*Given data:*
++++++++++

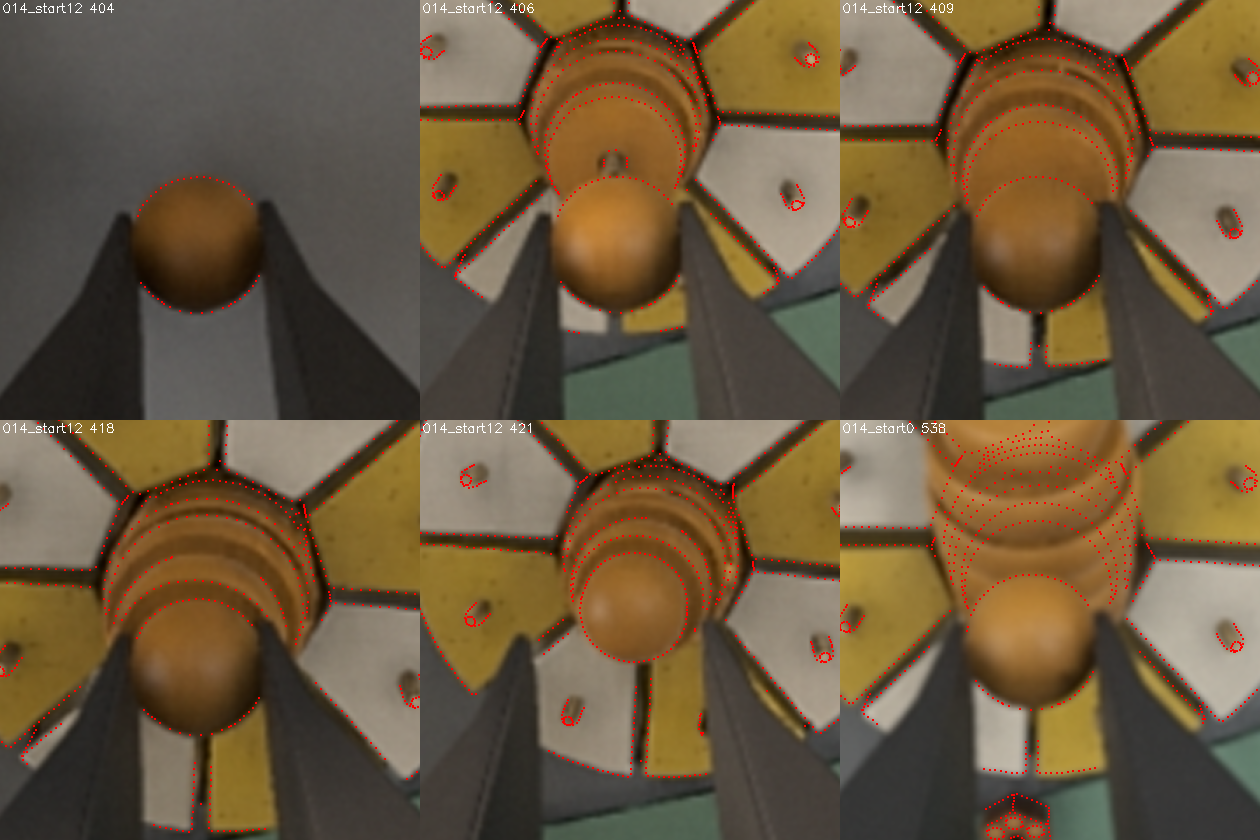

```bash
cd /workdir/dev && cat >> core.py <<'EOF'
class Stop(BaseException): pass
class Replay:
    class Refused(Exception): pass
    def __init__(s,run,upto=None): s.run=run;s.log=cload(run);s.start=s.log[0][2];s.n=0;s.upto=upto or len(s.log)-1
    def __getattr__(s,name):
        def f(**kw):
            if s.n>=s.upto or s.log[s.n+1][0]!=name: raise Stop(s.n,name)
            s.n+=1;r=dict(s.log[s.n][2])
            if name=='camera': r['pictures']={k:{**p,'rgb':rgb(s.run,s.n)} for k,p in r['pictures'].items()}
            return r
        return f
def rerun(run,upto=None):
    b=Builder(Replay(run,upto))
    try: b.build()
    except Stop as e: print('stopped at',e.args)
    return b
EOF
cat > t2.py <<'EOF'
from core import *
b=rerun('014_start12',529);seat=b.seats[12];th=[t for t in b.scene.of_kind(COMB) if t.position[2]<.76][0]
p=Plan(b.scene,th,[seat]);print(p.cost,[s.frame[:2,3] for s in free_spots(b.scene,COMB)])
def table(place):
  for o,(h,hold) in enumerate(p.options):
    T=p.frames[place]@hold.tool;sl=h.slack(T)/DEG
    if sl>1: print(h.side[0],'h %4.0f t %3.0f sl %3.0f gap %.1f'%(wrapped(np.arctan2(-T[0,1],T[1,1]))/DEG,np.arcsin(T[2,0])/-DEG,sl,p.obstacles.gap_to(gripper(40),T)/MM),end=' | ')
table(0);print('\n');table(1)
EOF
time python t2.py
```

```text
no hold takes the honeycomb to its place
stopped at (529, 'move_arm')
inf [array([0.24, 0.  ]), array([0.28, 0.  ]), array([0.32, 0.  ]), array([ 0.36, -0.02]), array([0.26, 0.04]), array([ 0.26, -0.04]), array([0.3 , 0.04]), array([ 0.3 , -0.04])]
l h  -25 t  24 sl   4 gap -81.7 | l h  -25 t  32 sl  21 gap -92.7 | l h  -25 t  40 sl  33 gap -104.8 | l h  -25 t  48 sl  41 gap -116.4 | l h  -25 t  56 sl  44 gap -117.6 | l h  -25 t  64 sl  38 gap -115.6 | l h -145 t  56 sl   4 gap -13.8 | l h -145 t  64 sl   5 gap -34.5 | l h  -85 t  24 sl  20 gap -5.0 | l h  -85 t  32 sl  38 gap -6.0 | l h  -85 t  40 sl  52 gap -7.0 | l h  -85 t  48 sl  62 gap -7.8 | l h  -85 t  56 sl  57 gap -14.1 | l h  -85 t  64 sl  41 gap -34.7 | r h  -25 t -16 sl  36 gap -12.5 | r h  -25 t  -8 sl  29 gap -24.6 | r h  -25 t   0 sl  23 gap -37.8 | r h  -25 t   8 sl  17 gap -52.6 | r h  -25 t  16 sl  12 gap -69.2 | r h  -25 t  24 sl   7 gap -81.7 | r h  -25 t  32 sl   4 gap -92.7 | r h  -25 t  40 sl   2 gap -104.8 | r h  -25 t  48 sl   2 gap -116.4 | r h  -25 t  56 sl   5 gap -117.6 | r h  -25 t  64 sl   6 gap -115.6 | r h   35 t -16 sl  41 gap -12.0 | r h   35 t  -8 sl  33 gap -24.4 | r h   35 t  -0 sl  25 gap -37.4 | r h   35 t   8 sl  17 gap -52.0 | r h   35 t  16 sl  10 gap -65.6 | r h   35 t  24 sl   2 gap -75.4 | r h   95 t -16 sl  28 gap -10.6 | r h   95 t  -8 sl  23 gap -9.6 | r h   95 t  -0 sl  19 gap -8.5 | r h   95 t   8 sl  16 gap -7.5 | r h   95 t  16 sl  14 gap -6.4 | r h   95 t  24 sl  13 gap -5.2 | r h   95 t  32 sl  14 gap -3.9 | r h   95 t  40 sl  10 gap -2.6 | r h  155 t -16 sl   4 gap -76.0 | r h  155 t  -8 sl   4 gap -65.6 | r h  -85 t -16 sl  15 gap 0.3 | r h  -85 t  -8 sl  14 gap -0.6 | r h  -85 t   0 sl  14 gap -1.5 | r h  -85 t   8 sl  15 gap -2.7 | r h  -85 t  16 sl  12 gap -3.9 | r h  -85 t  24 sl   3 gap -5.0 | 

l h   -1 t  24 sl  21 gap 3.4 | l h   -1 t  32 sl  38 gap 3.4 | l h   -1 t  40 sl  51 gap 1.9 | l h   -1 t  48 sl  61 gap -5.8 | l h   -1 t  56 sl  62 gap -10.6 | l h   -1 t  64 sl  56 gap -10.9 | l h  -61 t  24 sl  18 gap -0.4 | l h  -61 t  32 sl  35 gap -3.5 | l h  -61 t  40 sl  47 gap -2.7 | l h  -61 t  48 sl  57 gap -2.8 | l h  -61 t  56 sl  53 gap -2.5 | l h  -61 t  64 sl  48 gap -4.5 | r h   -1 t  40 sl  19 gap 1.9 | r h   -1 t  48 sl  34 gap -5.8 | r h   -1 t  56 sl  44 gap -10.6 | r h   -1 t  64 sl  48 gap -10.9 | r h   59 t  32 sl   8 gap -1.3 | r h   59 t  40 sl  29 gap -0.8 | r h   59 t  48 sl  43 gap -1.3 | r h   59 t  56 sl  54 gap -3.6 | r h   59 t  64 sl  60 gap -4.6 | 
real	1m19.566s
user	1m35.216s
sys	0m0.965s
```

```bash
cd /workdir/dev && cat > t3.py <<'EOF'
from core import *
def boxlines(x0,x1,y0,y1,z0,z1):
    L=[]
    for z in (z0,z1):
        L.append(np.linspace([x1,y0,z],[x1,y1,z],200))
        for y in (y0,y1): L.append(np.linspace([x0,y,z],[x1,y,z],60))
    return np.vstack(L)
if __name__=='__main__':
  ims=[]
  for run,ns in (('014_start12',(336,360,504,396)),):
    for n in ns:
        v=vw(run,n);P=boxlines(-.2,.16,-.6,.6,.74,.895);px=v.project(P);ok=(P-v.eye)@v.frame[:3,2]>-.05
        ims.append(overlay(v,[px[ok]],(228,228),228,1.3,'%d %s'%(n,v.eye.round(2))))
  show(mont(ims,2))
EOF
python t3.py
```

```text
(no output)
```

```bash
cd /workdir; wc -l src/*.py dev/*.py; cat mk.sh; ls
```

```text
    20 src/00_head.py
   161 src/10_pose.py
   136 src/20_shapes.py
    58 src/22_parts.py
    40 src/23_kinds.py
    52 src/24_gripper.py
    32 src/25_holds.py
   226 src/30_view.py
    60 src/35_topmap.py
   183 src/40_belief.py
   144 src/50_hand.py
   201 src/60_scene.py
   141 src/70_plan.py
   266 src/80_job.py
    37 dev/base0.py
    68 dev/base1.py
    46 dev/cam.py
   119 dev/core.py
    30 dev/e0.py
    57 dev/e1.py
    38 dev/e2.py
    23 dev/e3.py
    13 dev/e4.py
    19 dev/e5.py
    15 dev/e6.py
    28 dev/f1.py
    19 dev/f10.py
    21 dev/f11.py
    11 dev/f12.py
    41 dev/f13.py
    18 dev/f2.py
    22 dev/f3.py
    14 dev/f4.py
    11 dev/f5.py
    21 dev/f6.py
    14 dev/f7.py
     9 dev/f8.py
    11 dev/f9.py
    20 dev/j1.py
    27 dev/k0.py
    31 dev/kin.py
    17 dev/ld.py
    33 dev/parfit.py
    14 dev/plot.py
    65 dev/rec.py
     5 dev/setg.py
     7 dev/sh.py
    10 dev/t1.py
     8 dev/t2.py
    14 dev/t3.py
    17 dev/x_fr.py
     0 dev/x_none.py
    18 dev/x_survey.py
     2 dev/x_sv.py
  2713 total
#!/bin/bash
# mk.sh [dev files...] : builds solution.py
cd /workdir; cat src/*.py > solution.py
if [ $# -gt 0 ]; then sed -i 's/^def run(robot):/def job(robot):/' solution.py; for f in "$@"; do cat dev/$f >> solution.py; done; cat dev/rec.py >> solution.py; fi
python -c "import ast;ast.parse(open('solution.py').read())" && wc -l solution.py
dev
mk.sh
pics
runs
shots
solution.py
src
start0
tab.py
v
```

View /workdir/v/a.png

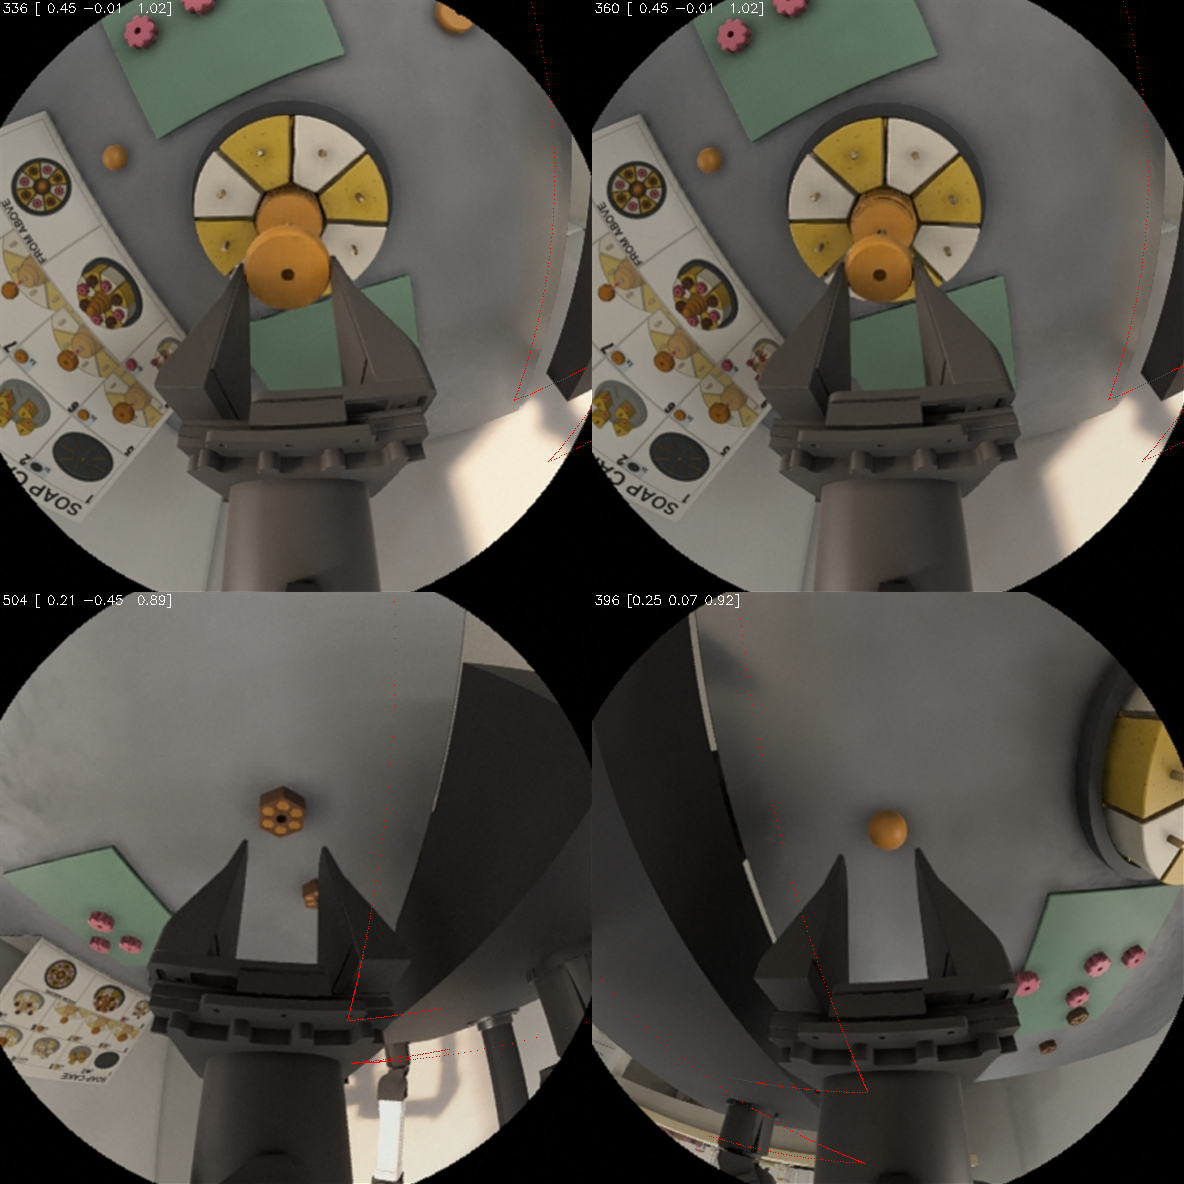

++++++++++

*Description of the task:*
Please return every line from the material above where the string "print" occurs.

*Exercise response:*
    except Stop as e: print('stopped at',e.args)
p=Plan(b.scene,th,[seat]);print(p.cost,[s.frame[:2,3] for s in free_spots(b.scene,COMB)])
    if sl>1: print(h.side[0],'h %4.0f t %3.0f sl %3.0f gap %.1f'%(wrapped(np.arctan2(-T[0,1],T[1,1]))/DEG,np.arcsin(T[2,0])/-DEG,sl,p.obstacles.gap_to(gripper(40),T)/MM),end=' | ')
table(0);print('\n');table(1)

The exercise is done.